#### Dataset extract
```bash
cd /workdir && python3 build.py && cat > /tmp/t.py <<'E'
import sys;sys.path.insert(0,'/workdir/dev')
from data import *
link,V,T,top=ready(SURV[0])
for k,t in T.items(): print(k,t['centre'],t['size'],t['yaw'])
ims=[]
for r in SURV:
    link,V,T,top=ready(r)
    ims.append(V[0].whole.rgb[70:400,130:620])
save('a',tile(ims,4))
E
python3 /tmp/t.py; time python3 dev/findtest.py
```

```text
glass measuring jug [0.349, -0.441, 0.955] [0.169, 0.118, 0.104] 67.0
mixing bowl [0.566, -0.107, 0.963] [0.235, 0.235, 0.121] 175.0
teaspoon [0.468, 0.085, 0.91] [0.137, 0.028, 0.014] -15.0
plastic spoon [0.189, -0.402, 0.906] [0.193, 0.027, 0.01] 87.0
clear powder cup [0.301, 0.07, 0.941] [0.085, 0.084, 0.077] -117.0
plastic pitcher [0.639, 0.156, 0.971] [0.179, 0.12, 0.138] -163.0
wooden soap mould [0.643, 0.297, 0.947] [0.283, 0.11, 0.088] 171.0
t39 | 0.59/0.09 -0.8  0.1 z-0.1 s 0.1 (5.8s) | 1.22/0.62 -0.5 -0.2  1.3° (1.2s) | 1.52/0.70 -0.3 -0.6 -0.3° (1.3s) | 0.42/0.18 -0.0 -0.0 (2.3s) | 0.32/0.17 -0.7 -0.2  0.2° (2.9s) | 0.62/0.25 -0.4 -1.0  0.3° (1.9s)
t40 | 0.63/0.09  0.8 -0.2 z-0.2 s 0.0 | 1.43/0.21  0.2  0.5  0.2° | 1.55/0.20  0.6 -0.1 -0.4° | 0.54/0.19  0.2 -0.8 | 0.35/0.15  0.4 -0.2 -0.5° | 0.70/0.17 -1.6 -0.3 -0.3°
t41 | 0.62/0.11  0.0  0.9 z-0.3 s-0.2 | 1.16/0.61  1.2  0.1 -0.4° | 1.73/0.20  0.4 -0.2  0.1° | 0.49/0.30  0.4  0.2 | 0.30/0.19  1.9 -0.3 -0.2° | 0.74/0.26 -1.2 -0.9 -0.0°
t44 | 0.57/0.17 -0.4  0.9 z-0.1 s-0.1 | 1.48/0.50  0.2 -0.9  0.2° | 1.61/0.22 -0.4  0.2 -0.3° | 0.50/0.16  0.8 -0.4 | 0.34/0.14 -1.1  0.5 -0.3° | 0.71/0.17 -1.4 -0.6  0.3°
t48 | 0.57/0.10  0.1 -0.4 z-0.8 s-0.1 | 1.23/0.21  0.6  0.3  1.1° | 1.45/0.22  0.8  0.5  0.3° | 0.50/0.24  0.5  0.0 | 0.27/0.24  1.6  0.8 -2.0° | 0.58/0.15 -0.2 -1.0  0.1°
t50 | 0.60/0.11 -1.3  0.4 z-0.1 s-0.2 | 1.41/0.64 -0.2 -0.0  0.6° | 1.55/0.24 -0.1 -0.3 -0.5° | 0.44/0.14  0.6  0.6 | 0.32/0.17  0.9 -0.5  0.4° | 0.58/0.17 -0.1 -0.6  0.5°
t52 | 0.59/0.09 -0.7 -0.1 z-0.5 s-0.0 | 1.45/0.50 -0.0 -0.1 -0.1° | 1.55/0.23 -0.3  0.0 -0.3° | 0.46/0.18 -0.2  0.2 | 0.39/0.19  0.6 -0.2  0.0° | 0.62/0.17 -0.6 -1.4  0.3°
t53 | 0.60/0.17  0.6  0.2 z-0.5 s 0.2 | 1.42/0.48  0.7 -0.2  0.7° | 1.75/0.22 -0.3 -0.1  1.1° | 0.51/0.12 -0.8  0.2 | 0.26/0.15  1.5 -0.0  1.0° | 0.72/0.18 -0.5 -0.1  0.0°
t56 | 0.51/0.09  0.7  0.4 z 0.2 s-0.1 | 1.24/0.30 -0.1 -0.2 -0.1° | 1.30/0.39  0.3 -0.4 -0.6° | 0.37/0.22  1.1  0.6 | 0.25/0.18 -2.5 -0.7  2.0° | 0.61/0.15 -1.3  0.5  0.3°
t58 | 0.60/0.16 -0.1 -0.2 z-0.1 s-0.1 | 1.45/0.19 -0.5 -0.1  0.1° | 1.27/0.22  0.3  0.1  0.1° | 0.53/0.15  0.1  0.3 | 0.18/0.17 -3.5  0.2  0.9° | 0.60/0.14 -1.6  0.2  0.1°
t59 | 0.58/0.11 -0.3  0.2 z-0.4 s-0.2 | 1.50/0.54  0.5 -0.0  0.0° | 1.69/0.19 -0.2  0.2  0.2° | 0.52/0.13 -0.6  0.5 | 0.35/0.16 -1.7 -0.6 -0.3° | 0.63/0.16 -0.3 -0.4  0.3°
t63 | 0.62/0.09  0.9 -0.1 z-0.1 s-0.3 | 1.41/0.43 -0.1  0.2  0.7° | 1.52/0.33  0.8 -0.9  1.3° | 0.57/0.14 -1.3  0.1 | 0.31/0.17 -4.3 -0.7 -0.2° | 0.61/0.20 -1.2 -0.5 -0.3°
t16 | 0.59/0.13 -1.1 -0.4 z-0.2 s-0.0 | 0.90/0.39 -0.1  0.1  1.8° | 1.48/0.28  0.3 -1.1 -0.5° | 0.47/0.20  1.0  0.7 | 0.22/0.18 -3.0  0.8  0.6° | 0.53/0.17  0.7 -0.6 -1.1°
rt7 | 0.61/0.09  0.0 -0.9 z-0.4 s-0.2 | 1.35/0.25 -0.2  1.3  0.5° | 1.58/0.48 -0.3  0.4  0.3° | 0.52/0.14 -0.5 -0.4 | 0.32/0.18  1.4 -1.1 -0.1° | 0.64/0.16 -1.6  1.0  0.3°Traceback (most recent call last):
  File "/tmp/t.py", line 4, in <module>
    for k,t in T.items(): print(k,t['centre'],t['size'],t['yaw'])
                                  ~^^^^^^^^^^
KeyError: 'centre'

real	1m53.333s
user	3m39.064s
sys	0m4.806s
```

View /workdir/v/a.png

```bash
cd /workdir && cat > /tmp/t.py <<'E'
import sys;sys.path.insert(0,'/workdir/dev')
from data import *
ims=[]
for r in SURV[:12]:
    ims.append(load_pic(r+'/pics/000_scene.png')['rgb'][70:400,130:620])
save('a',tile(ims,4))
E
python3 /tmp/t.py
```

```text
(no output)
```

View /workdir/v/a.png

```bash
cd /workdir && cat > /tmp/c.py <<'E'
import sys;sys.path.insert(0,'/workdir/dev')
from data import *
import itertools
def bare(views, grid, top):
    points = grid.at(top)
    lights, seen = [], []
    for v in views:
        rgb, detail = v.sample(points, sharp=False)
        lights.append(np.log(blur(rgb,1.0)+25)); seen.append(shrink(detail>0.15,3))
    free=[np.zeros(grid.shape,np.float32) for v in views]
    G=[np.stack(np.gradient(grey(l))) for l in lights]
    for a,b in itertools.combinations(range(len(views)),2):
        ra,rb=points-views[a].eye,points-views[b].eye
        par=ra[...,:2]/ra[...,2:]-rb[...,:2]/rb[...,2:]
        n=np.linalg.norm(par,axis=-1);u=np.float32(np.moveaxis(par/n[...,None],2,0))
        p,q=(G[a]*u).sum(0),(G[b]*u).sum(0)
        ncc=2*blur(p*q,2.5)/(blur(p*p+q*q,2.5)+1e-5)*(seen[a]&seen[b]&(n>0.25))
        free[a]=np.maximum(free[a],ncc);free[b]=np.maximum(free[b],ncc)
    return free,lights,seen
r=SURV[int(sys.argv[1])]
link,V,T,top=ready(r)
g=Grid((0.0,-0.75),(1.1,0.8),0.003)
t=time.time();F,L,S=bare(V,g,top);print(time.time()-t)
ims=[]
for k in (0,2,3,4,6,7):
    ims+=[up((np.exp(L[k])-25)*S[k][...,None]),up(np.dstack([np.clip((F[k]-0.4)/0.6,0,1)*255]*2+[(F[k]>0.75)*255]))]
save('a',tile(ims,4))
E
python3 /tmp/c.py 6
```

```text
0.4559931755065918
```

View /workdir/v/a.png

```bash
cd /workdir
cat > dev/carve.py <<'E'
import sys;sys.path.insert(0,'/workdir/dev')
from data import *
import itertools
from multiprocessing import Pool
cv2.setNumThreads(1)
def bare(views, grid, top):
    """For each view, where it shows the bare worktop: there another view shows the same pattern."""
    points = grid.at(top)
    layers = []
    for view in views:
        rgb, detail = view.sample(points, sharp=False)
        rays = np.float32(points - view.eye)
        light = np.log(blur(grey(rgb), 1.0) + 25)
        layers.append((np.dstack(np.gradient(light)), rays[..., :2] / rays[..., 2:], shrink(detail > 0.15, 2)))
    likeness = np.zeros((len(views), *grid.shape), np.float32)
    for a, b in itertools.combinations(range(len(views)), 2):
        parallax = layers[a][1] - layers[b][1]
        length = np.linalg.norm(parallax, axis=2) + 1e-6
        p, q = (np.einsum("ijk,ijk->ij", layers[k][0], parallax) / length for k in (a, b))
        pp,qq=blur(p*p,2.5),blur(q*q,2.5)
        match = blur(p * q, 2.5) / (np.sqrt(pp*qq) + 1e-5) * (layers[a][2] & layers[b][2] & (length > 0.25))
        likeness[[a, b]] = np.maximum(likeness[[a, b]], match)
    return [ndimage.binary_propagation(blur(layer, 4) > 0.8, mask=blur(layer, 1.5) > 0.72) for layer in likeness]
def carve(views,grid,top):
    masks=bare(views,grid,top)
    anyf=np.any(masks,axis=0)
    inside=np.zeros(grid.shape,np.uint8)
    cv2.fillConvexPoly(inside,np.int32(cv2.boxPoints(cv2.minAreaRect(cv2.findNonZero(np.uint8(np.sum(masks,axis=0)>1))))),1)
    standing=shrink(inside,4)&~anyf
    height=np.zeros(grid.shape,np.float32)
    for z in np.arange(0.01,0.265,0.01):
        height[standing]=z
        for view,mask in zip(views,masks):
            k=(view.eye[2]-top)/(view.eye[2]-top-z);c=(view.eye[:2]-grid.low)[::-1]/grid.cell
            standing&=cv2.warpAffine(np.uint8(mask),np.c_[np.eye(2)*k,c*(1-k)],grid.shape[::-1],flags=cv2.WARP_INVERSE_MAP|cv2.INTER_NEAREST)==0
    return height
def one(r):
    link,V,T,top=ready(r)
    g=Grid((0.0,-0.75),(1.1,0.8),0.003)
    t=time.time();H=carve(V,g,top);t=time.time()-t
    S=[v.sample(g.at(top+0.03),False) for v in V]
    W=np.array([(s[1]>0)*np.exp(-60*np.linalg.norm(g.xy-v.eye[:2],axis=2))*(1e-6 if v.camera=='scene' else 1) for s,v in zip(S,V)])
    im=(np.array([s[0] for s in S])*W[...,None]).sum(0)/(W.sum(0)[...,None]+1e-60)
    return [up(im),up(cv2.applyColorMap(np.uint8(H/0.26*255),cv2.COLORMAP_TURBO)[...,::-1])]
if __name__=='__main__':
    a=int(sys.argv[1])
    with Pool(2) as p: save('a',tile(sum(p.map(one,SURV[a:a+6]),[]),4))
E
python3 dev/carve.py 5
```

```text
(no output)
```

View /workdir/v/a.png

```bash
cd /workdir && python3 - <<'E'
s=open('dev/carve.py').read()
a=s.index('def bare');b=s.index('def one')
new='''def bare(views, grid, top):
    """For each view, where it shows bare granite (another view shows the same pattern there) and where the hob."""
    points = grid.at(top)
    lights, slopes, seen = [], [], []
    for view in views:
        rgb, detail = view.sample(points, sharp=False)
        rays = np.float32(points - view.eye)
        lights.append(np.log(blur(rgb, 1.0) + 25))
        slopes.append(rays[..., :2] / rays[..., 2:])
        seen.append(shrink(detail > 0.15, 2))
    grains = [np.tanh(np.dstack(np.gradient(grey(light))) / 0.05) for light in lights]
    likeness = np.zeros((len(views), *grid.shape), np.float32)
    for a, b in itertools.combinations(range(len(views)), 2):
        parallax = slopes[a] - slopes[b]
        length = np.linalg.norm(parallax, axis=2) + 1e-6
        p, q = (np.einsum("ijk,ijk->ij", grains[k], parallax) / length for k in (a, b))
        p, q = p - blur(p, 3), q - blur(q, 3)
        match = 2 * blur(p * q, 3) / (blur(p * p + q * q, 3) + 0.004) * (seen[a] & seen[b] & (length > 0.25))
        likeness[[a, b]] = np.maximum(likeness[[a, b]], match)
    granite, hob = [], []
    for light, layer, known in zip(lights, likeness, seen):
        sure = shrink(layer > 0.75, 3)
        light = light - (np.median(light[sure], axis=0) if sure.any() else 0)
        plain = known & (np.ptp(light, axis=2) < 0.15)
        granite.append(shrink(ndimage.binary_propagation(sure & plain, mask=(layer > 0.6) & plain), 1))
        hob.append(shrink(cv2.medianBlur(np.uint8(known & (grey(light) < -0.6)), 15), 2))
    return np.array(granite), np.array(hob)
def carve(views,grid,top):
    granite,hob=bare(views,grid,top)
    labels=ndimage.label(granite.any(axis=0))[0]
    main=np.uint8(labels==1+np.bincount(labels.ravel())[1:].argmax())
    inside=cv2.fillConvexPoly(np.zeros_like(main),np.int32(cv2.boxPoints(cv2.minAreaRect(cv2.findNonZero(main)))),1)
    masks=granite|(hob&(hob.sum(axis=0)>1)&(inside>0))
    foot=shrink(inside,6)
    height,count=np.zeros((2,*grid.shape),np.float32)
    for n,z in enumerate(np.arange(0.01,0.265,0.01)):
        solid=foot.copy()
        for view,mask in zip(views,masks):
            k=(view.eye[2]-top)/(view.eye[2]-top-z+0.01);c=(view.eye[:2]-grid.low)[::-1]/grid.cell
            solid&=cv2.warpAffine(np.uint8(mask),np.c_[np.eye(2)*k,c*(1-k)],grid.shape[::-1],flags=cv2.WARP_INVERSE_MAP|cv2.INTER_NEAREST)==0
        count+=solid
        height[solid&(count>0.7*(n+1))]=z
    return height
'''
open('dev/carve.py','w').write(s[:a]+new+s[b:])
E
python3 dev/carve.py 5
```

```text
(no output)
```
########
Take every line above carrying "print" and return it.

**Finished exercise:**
for k,t in T.items(): print(k,t['centre'],t['size'],t['yaw'])
    for k,t in T.items(): print(k,t['centre'],t['size'],t['yaw'])
t=time.time();F,L,S=bare(V,g,top);print(time.time()-t)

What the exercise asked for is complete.